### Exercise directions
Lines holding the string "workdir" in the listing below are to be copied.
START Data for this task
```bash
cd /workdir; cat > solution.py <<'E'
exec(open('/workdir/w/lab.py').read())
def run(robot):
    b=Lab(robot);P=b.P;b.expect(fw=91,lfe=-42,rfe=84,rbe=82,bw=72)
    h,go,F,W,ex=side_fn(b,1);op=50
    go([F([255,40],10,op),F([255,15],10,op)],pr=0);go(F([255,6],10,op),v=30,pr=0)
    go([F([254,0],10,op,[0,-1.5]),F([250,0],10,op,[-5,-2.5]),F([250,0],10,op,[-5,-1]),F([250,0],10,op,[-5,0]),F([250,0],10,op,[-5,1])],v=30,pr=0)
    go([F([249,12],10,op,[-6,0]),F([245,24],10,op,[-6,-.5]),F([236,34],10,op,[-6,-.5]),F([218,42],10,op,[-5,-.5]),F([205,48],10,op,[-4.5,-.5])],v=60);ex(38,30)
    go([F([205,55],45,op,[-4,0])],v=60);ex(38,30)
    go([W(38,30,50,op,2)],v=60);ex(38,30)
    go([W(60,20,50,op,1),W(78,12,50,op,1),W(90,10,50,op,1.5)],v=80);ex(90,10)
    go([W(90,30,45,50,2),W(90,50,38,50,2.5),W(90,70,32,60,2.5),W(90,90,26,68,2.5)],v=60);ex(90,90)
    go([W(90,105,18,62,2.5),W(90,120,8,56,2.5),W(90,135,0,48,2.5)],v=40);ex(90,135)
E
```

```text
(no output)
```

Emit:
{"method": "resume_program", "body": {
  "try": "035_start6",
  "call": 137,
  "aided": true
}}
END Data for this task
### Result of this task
cd /workdir; cat > solution.py <<'E'
exec(open('/workdir/w/lab.py').read())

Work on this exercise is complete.